Teman saya tersebut menjawab “tidak ada” dengan terus memaki dan menggali sesuap nasi dari kota ini.

Ia memang jenis orang yang seperti kita juga, menyimpan kepusingan dan kegelisahan yang sama. Seseorang yang tak cukup mencintai tempat asal, tapi juga gagal menambatkan hati ke tempatnya yang baru. Jakarta toh hanya menadahi ia, tak membentuk. Sebaliknya, ia cuman mengakomodasikan tuntutan-tuntutannya tapi tidak mengasimilasikan diri dengan lingkungan barunya.

Di Jakarta saya memang tidak hanya menyaksikan proses urbanisasi, tapi juga proses ruralisasi: suatu arus manusia dan cara hidup yang masuk ke dalam kota namun malah membuat kota itu seperti udik dengan jumlah kemiskinan dan masalah sosial lainnya, dengan kemacetan dan pencemaran udara bersihnya, dengan politik dan ketidakbebasannya.

Apa yang pernah dikatakan dosen saya, memang benar ada fenomena ‘urbanisasi semu’ di kota-kota di Indonesia.

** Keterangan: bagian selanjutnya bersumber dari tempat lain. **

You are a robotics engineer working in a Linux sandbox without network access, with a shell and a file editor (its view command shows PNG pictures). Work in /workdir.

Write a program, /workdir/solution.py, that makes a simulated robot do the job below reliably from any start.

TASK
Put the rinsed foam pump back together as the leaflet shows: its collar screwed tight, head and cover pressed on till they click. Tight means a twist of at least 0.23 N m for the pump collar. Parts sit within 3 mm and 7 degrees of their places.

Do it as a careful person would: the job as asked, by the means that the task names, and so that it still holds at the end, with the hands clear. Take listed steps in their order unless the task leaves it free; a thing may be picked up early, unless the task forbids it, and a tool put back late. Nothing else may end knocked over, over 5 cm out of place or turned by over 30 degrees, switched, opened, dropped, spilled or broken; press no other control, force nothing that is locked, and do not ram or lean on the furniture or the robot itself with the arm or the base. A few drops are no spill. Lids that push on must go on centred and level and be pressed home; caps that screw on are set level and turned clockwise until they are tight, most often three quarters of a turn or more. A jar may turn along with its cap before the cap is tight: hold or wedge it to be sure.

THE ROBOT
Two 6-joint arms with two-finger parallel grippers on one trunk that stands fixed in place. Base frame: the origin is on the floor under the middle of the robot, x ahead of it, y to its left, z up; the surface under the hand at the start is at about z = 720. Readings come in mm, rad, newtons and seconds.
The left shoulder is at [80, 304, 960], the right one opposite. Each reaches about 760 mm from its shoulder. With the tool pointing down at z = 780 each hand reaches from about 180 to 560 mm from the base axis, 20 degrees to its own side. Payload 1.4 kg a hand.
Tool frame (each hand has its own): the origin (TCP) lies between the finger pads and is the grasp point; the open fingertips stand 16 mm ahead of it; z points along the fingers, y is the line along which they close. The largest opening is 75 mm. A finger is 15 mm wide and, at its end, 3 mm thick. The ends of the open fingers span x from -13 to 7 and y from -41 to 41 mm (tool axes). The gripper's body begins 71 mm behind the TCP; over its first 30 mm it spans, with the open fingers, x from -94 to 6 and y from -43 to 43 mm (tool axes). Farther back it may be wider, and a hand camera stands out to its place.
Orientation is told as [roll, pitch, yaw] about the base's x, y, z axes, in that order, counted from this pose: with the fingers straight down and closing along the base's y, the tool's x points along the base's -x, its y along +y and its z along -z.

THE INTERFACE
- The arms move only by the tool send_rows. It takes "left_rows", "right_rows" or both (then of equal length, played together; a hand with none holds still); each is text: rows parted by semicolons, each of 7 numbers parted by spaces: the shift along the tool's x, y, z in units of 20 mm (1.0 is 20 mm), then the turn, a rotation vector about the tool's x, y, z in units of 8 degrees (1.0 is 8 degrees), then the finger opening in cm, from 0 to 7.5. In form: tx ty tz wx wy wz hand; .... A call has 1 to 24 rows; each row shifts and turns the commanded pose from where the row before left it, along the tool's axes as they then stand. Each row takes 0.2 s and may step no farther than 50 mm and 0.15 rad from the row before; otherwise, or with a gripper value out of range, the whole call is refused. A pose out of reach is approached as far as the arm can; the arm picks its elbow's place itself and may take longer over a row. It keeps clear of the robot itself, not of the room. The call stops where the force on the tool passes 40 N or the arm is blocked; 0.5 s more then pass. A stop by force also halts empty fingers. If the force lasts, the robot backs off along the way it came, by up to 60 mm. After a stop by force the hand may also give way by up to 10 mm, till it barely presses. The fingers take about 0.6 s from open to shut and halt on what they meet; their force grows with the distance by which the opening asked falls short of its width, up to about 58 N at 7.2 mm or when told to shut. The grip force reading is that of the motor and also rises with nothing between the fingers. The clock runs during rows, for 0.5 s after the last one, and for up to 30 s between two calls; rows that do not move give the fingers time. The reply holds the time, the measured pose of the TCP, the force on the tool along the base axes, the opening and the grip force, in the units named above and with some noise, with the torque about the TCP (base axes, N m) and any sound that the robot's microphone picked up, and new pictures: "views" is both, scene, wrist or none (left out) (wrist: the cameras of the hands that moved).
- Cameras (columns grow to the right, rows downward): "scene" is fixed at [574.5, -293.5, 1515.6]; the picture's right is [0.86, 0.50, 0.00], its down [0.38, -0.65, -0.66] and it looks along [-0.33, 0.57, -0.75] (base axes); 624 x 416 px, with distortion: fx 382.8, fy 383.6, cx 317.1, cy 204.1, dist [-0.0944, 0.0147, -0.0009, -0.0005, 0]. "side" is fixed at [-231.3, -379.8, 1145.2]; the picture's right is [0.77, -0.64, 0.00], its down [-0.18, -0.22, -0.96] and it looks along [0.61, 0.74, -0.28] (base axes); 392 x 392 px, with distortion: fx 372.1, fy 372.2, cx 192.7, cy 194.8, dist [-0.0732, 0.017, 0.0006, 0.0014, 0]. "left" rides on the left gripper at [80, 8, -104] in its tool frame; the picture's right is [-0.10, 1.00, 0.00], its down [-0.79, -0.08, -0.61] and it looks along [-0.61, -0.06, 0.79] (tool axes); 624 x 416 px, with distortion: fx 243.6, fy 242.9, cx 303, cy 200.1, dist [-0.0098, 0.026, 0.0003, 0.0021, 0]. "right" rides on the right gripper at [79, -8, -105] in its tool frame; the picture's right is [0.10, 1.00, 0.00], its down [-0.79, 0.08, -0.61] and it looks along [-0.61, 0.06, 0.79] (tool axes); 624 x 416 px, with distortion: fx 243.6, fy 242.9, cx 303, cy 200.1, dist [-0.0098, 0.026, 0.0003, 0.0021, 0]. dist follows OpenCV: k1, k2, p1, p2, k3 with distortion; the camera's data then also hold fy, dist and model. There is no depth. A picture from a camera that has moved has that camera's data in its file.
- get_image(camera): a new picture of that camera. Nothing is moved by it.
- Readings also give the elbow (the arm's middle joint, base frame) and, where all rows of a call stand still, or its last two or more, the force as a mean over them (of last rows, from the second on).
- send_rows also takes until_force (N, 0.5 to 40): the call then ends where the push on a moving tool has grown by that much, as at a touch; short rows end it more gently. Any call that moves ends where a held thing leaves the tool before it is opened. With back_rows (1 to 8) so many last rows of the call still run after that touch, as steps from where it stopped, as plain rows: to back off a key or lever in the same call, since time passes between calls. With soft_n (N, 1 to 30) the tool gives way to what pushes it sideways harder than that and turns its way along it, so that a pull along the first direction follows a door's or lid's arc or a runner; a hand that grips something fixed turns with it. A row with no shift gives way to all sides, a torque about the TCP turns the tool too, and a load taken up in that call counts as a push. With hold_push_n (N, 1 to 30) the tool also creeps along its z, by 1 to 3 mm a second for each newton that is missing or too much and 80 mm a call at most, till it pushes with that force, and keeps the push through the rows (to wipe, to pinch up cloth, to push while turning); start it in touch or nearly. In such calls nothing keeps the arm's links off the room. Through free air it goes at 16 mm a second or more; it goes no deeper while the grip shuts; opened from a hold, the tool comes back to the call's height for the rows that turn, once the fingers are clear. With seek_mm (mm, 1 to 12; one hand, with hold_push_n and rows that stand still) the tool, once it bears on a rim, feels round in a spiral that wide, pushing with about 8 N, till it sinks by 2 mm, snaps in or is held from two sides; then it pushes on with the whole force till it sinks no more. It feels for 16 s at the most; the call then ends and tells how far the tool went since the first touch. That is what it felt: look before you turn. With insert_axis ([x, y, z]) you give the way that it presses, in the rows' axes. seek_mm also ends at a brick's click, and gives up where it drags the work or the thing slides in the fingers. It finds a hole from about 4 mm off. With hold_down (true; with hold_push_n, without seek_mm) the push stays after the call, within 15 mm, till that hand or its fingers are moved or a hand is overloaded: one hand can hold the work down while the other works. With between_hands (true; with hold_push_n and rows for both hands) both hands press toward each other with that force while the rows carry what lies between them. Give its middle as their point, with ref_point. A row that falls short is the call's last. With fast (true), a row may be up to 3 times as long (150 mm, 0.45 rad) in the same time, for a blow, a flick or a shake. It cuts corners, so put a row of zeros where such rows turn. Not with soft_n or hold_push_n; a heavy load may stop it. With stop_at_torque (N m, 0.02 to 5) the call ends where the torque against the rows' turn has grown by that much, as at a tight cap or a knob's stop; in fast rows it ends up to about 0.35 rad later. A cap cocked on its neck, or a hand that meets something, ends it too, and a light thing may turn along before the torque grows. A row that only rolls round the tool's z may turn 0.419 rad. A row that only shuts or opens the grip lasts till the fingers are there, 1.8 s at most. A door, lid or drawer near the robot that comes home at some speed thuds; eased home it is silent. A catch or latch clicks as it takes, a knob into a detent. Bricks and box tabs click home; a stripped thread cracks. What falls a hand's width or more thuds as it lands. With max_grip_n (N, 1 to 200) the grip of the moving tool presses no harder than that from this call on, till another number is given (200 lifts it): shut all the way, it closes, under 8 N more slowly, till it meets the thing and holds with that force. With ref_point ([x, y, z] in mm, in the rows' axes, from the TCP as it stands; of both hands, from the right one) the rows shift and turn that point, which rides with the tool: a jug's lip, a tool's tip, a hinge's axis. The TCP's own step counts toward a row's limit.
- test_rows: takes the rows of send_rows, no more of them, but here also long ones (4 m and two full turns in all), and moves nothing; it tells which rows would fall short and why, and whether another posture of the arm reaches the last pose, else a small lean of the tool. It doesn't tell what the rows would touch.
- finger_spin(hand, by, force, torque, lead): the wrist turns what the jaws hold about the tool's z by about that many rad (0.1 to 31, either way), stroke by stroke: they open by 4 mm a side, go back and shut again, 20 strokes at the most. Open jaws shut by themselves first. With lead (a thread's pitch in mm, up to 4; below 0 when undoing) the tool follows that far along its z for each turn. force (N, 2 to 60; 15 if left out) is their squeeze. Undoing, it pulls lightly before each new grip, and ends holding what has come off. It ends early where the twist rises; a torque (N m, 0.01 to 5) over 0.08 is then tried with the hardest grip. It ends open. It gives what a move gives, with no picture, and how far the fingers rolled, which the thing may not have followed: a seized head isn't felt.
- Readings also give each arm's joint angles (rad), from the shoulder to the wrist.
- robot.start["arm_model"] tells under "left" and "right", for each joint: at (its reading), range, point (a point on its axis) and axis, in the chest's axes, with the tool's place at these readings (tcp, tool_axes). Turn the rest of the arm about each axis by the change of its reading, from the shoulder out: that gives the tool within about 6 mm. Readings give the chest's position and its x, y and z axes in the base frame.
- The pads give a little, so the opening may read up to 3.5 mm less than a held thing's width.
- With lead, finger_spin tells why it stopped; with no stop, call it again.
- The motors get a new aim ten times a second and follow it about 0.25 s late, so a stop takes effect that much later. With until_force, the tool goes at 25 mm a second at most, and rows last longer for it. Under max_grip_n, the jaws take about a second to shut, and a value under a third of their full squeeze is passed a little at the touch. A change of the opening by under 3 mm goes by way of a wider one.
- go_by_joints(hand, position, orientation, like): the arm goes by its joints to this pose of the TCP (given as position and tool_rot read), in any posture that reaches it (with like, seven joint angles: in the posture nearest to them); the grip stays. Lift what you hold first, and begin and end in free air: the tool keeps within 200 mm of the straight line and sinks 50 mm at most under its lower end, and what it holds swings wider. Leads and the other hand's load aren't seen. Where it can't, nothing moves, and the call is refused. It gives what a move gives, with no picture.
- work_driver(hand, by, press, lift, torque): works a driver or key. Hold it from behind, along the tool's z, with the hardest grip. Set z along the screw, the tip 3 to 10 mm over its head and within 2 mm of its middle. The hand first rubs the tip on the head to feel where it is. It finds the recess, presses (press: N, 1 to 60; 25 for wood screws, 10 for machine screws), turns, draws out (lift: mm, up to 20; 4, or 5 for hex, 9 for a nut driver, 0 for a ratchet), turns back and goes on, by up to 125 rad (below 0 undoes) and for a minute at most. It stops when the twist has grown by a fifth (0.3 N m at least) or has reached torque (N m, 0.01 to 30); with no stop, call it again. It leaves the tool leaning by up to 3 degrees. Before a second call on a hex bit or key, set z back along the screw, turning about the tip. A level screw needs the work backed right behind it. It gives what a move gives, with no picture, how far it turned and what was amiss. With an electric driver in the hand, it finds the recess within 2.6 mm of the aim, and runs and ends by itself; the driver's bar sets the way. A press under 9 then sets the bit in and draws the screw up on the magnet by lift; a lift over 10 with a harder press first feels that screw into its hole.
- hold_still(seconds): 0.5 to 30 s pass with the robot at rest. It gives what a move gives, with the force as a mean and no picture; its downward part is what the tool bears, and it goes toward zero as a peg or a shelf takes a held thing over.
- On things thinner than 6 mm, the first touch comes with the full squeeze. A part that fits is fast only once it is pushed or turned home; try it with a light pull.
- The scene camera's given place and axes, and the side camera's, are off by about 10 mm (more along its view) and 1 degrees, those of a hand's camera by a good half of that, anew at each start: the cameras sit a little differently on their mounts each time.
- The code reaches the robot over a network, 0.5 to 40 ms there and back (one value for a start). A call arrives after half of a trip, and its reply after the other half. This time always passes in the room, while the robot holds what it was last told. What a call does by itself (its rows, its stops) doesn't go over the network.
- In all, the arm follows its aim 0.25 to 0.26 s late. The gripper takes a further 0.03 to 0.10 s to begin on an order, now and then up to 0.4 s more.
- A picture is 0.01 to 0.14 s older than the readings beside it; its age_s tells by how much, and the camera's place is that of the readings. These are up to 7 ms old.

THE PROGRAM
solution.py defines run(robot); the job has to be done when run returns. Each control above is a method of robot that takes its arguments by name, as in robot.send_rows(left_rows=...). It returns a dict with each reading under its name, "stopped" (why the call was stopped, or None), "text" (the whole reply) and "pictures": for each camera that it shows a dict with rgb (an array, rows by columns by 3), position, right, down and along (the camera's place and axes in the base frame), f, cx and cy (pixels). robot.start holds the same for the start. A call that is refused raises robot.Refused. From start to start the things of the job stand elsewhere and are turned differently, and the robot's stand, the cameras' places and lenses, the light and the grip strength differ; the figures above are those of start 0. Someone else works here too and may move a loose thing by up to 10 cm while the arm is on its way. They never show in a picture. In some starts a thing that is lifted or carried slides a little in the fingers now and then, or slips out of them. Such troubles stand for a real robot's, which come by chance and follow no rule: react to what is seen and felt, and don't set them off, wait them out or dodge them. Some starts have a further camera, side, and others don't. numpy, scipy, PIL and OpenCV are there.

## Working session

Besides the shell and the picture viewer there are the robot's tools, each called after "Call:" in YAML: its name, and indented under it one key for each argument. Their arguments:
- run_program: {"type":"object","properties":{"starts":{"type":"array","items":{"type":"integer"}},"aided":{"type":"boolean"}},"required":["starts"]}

Mungkin secara landscape sudah kota tetapi mental dan perilaku penghuninya masih purba.

Kekinian kota Indonesia

Dalam sejarahnya, kota dianggap sebagai lambang kebebasan dan peradaban. Tapi apa daya sebuah kota di dunia ketiga di abad ke 20 seperti Jakarta. Benteng-benteng dan bangunan yang menyimpan peristiwa penting bangsa dalam membangun ruh kolektif masyarakat, rasanya telah kalah dan lenyap. Ia bukan dikalahkan oleh pasukan Mataram. Ia dikalahkan oleh sesuatu yang lain yang lebih kuat: ia terdesak oleh kenyataan bahwa kota di Indonesia tidak bisa mandiri. Ia dikelilingi dan akhirnya dikelola, oleh kekuatan-kekuatan ekonomi dan politik disekitarnya.

Kota di Indonesia tidak bisa menjadi sebuah arena yang mempunyai ciri kebebasan dan semangat yang khas tersebut. Ia hilang dalam sejarah. Ia tenggelam dalam remang-remang pusaran kebijakan pembangunan yang pragmatis. Ia tidak seperti suatu watak yang dalam sejarah, khususnya di Eropa telah menyebabkan kota menjadi sumber kebebasan, dan penggerak kemajuan bangsa. Kota disana memang lain, ia hadir dan kukuh sebelum teritorial tumbuh dan jadi.

Kota-kota seperti halnya mimpi, terjadi karena hasrat dan ketakutan. — Marco Polo

Saya lalu ingat teman saya tesebut — yang memaki dan mencari uang dengan giat di Jakarta. Hasratnya mungkin hasrat lain, ketakutannya mungkin ketakutan yang lain. Sehingga ia tak merasa ikut menjadikan Jakarta.

Referensi

Kusumawijaya, Marco.(2006). Kota Rumah Kita. Jakarta: Borneo Publications.